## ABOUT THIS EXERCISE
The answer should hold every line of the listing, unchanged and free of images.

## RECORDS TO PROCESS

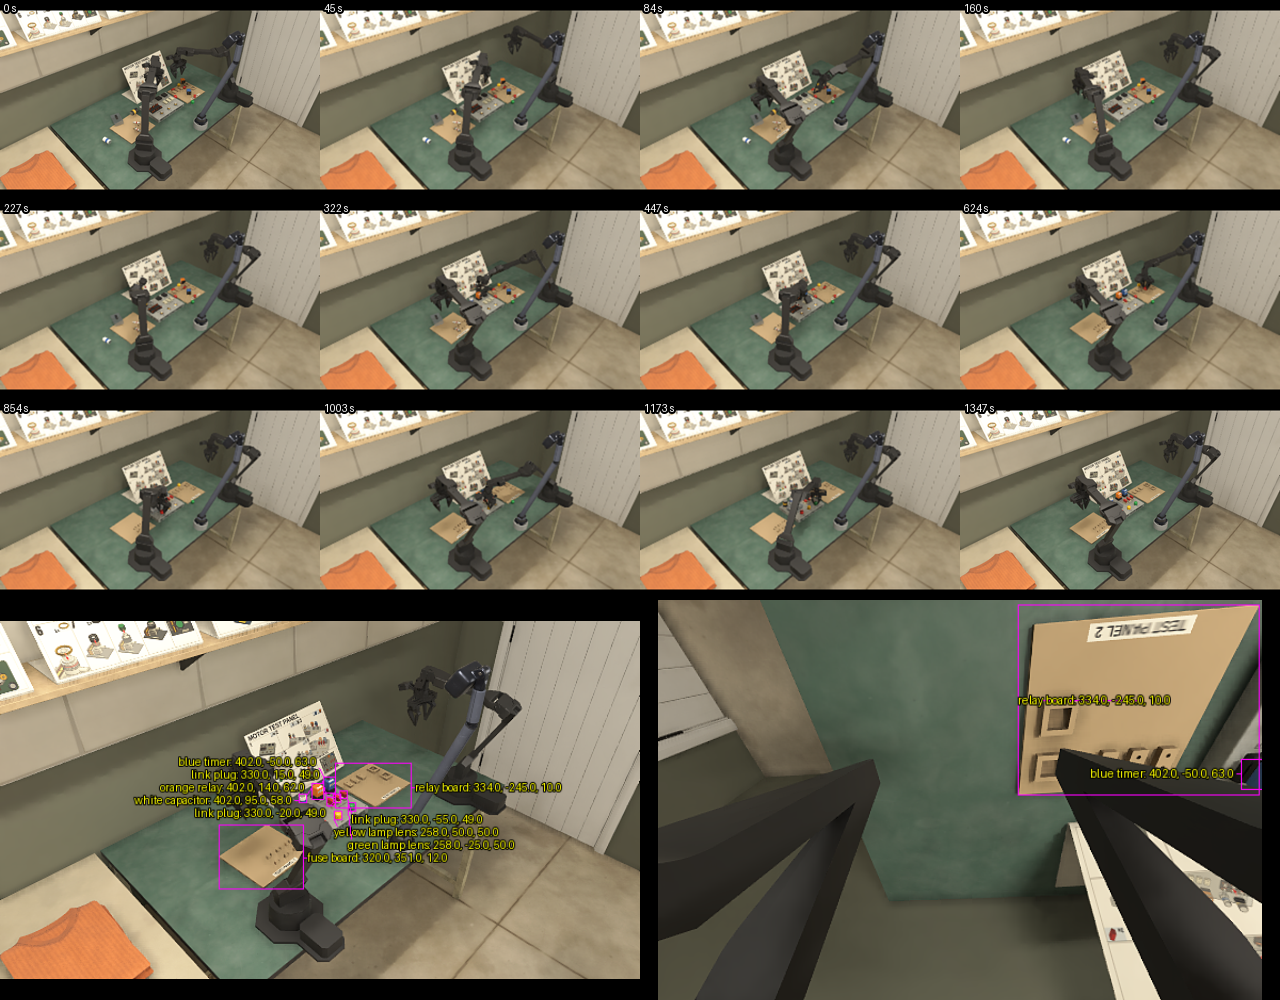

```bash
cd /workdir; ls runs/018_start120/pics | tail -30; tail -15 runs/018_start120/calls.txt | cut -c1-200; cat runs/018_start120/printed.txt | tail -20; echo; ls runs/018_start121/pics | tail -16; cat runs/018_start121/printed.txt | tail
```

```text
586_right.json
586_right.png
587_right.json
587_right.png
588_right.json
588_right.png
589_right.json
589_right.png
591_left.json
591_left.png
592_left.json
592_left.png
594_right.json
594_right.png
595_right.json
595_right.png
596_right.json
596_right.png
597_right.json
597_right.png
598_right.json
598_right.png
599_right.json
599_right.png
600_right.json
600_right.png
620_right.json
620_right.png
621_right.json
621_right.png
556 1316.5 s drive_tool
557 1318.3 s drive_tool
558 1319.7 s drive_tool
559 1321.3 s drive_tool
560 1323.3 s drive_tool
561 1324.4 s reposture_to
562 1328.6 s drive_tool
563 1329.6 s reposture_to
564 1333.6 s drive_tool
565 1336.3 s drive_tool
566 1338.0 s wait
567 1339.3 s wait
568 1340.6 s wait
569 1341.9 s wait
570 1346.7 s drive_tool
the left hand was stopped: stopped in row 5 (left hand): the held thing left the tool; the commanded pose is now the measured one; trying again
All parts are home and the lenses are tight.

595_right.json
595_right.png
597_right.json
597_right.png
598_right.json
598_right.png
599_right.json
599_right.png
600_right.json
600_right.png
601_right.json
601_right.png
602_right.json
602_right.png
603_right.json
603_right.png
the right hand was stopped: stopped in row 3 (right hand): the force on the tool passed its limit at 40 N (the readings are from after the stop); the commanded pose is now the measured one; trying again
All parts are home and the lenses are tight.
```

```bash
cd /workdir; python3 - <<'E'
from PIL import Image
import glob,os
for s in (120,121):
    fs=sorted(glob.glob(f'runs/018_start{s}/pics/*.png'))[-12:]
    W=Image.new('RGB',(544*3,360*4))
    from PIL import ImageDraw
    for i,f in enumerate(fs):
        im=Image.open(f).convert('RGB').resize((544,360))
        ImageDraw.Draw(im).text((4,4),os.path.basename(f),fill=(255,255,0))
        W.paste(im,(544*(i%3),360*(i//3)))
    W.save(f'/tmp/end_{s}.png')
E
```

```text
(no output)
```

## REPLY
```bash
cd /workdir; ls runs/018_start120/pics | tail -30; tail -15 runs/018_start120/calls.txt | cut -c1-200; cat runs/018_start120/printed.txt | tail -20; echo; ls runs/018_start121/pics | tail -16; cat runs/018_start121/printed.txt | tail
```

```text
586_right.json
586_right.png
587_right.json
587_right.png
588_right.json
588_right.png
589_right.json
589_right.png
591_left.json
591_left.png
592_left.json
592_left.png
594_right.json
594_right.png
595_right.json
595_right.png
596_right.json
596_right.png
597_right.json
597_right.png
598_right.json
598_right.png
599_right.json
599_right.png
600_right.json
600_right.png
620_right.json
620_right.png
621_right.json
621_right.png
556 1316.5 s drive_tool
557 1318.3 s drive_tool
558 1319.7 s drive_tool
559 1321.3 s drive_tool
560 1323.3 s drive_tool
561 1324.4 s reposture_to
562 1328.6 s drive_tool
563 1329.6 s reposture_to
564 1333.6 s drive_tool
565 1336.3 s drive_tool
566 1338.0 s wait
567 1339.3 s wait
568 1340.6 s wait
569 1341.9 s wait
570 1346.7 s drive_tool
the left hand was stopped: stopped in row 5 (left hand): the held thing left the tool; the commanded pose is now the measured one; trying again
All parts are home and the lenses are tight.

595_right.json
595_right.png
597_right.json
597_right.png
598_right.json
598_right.png
599_right.json
599_right.png
600_right.json
600_right.png
601_right.json
601_right.png
602_right.json
602_right.png
603_right.json
603_right.png
the right hand was stopped: stopped in row 3 (right hand): the force on the tool passed its limit at 40 N (the readings are from after the stop); the commanded pose is now the measured one; trying again
All parts are home and the lenses are tight.
```

```bash
cd /workdir; python3 - <<'E'
from PIL import Image
import glob,os
for s in (120,121):
    fs=sorted(glob.glob(f'runs/018_start{s}/pics/*.png'))[-12:]
    W=Image.new('RGB',(544*3,360*4))
    from PIL import ImageDraw
    for i,f in enumerate(fs):
        im=Image.open(f).convert('RGB').resize((544,360))
        ImageDraw.Draw(im).text((4,4),os.path.basename(f),fill=(255,255,0))
        W.paste(im,(544*(i%3),360*(i//3)))
    W.save(f'/tmp/end_{s}.png')
E
```

```text
(no output)
```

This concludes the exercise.